Jadi kalau mengutip kata-kata Pak Rahmad (Bukankah kata “peduli” sebaiknya dipraktikkan secara nyata supaya peduli tak sekedar slogan”bilangnya) artinya Pak Rahmad mengatakan Pemerintah atau Lembaga-lembaga yang dapat duit dari APBD dan GF selama ini hanya punya slogan saja , bukan peduli. Benarkah Pak Rahmad?
Alinea berikutnya
Berdasarkan factor resiko HIV AIDS menurut Rahmad, estimasi kalangan IDU sebetulnya sudah banyak melakukan tes HIV, bahkan cukup banyak yang sudah meninggal. Bagi kalangan IDU yang tergolong baru, mereka masih enggan memeriksakan diri. Ini merupakan PR besar bagi para aktifis LSM yang focus terhadap penanganan HIV AIDS di Sumut. Apalagi berdasarkan data kunjungan diKlinik VCT Pusyansus RSUPH Adam Malik Medan, belum begitu banyak kalangan IDU yang memeriksakan diri.
Komentar saya:
Emang masih ada IDU baru? Berapa jumlahnya yang baru? Lagi-lagi Pak Rahmad tidak paham situasi di lapangan. Hari gini ngomongin IDU baru? Kemudian ini jadi PR LSM? Apa gak salah nih, ini jadi PR nya pemerintah Pak! Siapa Pemerintah? Ya Bapak/Ibu yang selama ini digaji pake duitnya rakyat.itulah DINKES, KPA termasuk Pak Rahmad juga kan digaji pake duit rakyat kan, jadi harus kerja maksimal untuk melayani rakyat dong! Kasihan tuh rakyat udah bayarin gaji bapak /ibu kalo kerjanya meles-malesan. Kalo gak percaya baca deh UU Kesehatan 36/2010, Inpres No.3 tahun 2010, Strategi dan rencana aksi nasional penanggulangan HIV dan AIDS tahun 2010 - 2014 (lampiran peraturan menteri koordinator kesejahteraan rakyat selaku ketua komisi penanggulangan aids nasional nomor 08/per/menko/kesra/i/2010). Gmana Pak Rahmad, udah paham?
Kemudian…Pak Rahmad bilang…
Klinik VCT Pusyansus RSUPH Adam Malik tetap mengikuti program Nasional, dimana konseling testing HIV AIDS tidak dipungut bayaran. Termasuk obat yang diberikan Cuma-Cuma (gratis). Juga tidak membebankan biaya kepada pasien yang memeriksakan tes CD4 tak terkecuali pemberian obat ARV.
Komentar:
Informasiyang disampaikan Pak Rahmad menyesatkan! Apanya yang gratis? Kalo tes HIV, ARV ya jelas itu sudah dibayar pake uangnya rakyat juga. Tapi kata-kata gratis itu pembohongan public. Coba kita datang ke Pusyansus Adam Malik untuk mengambil ARV, dipastikan kita bayar Rp 26.500 untuk setiap pengambilan obat.Jadi kalo sebulan 2 kali mengambil obat ya kita bayar Rp.53.000/bulan. Kalo setahun biayanya jadi Rp.636.000. So, apa betul tuh gratis???
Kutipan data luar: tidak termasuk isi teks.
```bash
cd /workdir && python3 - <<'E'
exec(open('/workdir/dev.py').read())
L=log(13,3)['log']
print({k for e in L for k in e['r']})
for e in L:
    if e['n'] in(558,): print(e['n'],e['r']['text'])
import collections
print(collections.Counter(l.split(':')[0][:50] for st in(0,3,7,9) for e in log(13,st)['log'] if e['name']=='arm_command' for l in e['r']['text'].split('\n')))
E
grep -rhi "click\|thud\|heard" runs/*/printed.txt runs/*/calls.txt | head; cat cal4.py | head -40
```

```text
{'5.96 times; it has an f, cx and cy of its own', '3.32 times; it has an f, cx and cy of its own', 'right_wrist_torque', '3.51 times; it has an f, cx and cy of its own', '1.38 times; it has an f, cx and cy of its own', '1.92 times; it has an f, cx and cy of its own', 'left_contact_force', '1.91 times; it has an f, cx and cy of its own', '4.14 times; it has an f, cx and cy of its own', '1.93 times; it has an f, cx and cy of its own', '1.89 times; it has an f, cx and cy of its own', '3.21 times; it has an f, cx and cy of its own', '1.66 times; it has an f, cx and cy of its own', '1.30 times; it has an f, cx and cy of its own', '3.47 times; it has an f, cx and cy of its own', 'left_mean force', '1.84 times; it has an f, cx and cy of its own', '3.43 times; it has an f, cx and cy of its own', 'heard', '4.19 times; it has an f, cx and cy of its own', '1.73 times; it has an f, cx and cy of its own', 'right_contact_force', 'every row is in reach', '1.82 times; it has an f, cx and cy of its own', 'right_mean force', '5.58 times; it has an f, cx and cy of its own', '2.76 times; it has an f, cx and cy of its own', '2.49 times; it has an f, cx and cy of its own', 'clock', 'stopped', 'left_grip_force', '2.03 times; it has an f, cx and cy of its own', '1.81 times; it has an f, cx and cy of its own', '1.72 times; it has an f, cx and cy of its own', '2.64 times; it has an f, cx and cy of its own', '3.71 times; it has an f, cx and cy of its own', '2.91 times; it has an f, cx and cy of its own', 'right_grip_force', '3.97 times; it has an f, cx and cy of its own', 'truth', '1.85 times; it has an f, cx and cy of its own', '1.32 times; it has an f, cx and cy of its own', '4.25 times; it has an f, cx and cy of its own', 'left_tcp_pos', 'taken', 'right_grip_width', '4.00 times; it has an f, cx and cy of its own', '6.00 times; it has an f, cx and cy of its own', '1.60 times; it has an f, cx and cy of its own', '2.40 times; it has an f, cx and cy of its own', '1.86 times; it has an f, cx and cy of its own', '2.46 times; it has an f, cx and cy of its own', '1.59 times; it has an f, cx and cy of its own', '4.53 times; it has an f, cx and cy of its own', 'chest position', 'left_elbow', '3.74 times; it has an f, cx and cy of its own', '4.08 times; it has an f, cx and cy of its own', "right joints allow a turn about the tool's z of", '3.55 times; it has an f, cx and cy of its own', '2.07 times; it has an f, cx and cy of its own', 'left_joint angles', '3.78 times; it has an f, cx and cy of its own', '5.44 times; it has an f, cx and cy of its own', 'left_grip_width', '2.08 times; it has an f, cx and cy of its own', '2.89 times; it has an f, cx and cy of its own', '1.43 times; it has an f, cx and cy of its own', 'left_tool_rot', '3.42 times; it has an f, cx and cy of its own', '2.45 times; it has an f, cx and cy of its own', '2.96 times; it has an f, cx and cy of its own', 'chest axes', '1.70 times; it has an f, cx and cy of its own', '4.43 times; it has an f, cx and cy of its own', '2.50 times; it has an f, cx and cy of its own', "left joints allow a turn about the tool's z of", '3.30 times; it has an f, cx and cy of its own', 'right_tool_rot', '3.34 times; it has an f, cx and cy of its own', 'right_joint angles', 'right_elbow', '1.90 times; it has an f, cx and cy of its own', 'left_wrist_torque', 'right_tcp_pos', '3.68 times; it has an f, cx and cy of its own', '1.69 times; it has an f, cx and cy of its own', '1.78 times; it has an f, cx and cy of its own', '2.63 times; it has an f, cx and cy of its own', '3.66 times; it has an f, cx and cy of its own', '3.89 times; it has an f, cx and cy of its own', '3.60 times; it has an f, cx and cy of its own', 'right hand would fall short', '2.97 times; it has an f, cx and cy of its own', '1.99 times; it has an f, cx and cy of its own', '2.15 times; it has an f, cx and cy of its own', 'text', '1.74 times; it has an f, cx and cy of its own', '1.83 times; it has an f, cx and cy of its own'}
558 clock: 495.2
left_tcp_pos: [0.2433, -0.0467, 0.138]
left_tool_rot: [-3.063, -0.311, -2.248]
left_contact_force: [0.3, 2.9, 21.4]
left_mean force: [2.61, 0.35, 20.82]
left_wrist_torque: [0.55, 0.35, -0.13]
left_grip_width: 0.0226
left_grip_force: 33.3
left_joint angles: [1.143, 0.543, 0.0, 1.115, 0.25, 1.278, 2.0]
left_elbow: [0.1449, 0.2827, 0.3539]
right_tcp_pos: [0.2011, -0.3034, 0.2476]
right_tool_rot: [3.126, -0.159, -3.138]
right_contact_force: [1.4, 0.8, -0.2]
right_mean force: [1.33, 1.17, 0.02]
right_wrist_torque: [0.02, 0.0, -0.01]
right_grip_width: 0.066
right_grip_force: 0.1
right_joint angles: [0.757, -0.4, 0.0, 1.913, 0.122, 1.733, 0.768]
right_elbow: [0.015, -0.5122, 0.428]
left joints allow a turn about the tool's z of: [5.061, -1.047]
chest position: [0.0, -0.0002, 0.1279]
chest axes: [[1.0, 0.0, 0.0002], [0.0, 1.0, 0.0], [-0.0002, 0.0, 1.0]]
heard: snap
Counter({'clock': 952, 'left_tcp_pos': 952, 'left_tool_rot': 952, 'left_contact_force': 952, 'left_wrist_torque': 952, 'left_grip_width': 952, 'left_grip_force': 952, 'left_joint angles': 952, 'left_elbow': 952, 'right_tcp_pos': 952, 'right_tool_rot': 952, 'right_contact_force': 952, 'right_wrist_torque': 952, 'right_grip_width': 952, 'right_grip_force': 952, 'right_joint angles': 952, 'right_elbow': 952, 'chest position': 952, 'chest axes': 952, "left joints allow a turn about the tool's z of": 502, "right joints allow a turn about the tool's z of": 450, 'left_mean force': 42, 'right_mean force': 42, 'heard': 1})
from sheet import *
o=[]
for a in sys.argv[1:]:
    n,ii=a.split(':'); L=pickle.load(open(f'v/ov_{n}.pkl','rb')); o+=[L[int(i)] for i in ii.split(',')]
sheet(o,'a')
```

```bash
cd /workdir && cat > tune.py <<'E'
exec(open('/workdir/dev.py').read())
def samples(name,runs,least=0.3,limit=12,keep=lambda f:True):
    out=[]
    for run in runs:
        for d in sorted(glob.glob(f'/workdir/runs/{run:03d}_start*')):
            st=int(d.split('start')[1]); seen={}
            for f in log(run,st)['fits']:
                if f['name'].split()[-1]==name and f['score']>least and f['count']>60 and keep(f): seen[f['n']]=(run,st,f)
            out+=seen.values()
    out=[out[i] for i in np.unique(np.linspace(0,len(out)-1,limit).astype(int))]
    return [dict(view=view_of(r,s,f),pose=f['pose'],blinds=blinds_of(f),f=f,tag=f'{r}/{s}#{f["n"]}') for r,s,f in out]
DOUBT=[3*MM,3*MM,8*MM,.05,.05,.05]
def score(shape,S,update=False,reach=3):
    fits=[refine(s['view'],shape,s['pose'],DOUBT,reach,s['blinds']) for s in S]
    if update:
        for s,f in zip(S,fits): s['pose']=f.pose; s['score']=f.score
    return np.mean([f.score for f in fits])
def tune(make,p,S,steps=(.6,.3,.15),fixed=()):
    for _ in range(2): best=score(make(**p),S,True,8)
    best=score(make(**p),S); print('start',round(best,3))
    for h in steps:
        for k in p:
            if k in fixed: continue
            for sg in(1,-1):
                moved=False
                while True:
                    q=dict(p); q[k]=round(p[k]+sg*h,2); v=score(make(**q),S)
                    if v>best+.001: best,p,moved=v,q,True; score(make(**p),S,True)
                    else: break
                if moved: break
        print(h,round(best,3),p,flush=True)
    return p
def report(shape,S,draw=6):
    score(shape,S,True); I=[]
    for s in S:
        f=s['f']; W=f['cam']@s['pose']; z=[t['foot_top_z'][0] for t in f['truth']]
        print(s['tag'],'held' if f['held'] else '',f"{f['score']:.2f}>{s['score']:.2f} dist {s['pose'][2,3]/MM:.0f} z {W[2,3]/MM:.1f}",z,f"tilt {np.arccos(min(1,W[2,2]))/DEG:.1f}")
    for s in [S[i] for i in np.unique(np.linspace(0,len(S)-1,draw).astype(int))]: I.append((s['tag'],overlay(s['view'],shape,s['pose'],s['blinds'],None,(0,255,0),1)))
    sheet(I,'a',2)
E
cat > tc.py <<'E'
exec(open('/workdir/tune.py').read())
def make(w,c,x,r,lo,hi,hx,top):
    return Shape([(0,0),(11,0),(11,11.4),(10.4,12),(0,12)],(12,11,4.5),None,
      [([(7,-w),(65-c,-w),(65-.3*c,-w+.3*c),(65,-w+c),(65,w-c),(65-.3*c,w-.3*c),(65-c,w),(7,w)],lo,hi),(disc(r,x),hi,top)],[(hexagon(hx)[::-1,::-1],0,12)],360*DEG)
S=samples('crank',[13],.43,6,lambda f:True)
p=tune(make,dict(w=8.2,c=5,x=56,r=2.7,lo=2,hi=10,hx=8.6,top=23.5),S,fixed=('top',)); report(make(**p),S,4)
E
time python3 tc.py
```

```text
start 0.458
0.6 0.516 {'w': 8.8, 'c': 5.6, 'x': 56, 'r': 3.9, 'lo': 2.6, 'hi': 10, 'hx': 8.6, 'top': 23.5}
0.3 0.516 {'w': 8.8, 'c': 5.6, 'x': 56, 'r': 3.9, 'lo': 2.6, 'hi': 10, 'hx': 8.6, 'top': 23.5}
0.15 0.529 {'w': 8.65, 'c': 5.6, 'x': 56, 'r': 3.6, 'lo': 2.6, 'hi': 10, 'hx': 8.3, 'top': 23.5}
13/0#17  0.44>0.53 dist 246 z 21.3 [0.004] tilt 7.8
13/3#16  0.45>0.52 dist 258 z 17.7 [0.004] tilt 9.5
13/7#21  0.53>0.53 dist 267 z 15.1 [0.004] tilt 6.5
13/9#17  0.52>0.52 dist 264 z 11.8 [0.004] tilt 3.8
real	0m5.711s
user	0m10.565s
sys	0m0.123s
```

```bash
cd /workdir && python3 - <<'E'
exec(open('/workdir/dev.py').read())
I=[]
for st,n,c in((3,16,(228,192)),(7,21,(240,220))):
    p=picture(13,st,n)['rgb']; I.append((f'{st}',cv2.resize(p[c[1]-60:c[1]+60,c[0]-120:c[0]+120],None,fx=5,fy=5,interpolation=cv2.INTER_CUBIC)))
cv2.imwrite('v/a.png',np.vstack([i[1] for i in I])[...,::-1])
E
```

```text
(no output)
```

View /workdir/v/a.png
CD4 gratis juga? Infonya perlu ditambah, yang gratis itu hanya tes CD4 yang pertama saja. Buat yang kedua dan seterusnya ya tetap harus bayar. Kan ODHA tes CD4 nya tidak cukup hanya 1 kali saja Pak, mereka butuh tes minimal 2 kali dalam setahun.